Per contenere questo fenomeno
nel 1992 è stata abolita la scala mobile e ha preso l’avvio una nuova politica
del lavoro incentrata sulla riforma del salario; nel 1993, con l’accordo sul
costo del lavoro, sono state introdotte nuove garanzie per salvaguardare anche
il potere di acquisto delle retribuzioni e delle pensioni.
La contrattazione collettiva è
stata distinta in due livelli:
▸ Nazionale, per difendere il potere d’acquisto
delle retribuzioni della categoria attraverso adeguamenti biennali del salario
nominale, in base al tasso di inflazione programmato
▸ Aziendale, per tener conto delle effettive
condizioni di lavoro a livello di impresa.
Inoltre, sono state previste
ogni anno due sessioni di incontro tra governo e sindacati per predisporre
eventuali misure contrattuali che tengano conto dei principali indicatori
economici.
Secondo Marx nel sistema
capitalistico la classe borghese si appropria indebitamente di un'ampia
porzione del reddito nazionale sotto forma di profitti e interessi, e una
porzione minore va, sempre indebitamente, ai titolari delle terre sotto forma
di rendita, legittimando in tal modo lo sfruttamento dei lavoratori, cui
spetterebbe il valore monetario dell'intero prodotto.

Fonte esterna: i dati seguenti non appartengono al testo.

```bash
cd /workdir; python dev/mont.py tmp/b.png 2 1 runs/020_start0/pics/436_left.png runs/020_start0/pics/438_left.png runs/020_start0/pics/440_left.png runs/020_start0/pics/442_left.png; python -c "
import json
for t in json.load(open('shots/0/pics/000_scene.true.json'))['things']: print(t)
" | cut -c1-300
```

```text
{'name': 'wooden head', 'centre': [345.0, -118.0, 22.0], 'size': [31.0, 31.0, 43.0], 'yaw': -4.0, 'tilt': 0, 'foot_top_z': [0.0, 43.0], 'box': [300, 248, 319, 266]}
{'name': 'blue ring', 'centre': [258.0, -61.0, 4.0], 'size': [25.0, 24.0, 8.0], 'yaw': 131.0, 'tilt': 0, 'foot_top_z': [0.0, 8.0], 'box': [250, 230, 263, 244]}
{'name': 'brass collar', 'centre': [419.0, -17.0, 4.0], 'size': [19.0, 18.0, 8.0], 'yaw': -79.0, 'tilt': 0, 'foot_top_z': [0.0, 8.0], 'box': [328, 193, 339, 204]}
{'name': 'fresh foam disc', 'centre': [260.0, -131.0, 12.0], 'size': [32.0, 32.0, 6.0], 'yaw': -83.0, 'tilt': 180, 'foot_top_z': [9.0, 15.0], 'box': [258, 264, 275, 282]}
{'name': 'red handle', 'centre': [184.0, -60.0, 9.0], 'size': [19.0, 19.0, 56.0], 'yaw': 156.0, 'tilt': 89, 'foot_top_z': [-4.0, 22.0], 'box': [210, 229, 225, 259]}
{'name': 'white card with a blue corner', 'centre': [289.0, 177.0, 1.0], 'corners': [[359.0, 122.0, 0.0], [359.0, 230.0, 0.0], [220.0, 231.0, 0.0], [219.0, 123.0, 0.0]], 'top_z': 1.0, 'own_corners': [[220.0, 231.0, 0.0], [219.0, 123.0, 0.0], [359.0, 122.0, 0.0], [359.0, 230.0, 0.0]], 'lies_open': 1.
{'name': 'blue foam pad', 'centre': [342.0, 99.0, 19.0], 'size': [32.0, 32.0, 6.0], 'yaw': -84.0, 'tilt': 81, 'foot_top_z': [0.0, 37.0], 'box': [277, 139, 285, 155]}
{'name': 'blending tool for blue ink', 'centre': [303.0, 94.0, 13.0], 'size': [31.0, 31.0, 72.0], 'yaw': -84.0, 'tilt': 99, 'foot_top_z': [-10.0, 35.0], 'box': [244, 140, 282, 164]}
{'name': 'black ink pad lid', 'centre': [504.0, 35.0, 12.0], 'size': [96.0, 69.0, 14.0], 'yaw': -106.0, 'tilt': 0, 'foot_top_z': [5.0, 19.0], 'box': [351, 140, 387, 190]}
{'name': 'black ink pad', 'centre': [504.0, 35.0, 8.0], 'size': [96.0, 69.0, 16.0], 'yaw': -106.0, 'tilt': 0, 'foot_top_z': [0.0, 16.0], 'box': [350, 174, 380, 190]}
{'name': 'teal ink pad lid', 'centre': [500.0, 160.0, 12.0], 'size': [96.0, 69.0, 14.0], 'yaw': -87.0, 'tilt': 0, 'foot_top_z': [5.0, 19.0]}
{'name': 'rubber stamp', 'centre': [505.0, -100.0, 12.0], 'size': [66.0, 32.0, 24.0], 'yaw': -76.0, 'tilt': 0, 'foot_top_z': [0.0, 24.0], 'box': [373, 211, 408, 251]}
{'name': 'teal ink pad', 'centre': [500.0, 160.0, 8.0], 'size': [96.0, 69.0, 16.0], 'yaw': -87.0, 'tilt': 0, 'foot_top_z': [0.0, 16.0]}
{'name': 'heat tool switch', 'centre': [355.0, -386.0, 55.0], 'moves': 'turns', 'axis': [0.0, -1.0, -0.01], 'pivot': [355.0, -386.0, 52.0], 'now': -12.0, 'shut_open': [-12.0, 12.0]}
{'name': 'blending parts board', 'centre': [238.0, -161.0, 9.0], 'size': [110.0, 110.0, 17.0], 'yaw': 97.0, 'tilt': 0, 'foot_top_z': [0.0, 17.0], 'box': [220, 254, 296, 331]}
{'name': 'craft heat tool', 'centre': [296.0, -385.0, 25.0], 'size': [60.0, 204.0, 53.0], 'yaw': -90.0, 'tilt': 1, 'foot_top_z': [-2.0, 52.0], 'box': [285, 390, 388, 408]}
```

I neoclassici studiarono invece
la distribuzione funzionale del reddito tra salari (rimunerazione del fattore
lavoro), profitti (rimunerazione dell'imprenditore per l'attività di
organizzazione dei fattori produttivi), rendite (rimunerazione del fattore
risorse naturali in senso ampio, inclusi terreni, edifici e aree urbane),
interesse (rimunerazione dei soggetti che prestano all'imprenditore il capitale
monetario), royalties (rimunerazione dei possessori di brevetti, degli autori
di opere dell'ingegno, letterarie ecc.)
La teoria neoclassica della
distribuzione considera la rimunerazione di ciascun fattore come un prezzo di
un bene o di un servizio (ad es. il servizio del lavoro), prezzo che si forma
in mercati chiamati "mercati dei fattori", che si contrappongono ai
"mercati dei beni di consumo". Il meccanismo di formazione di
salario, rendita, ecc. è identico nei due tipi di mercati: dipende dalla
scarsità o dall'eccesso della domanda e dell'offerta.
In tutto ciò che segue si
ricordi che il termine “offerta di lavoro”, a differenza che nel linguaggio
corrente, indica la quantità di lavoro che il lavoratore è disposto ad offrire,
mentre il termine “domanda di lavoro” indica la quantità di lavoro che
l’imprenditore è disposto ad impiegare.
❍ Il mercato del lavoro: la domanda di lavoro da
parte delle imprese
I neoclassici mostrano che
l'imprenditore ha convenienza ad impiegare unità successive di un fattore
produttivo fino a che il valore in lire dell'aumento di produzione ottenuto con
l'impiego dell'ultima unità non eguaglia il compenso in lire che l'imprenditore
paga a tale unità. In particolare, riguardo il lavoro, la curva della
produttività marginale del lavoro ci dice che nel breve periodo l'aumento di
produzione ottenuto impiegando ore successive di lavoro diminuisce
all'aumentare delle ore già impiegate
Nella figura 0504251824 si vede
come, per la legge della produttività marginale decrescente del lavoro nel
breve periodo, a partire dal terzo lavoratore l’aumento di produzione totale
che si ottiene assumendo un lavoratore in più diminuisce. Se assumendo il terzo
lavoratore il prodotto totale aumenta di 55 unità, assumendo il sesto
lavoratore il prodotto aumenta di sole 10 unità.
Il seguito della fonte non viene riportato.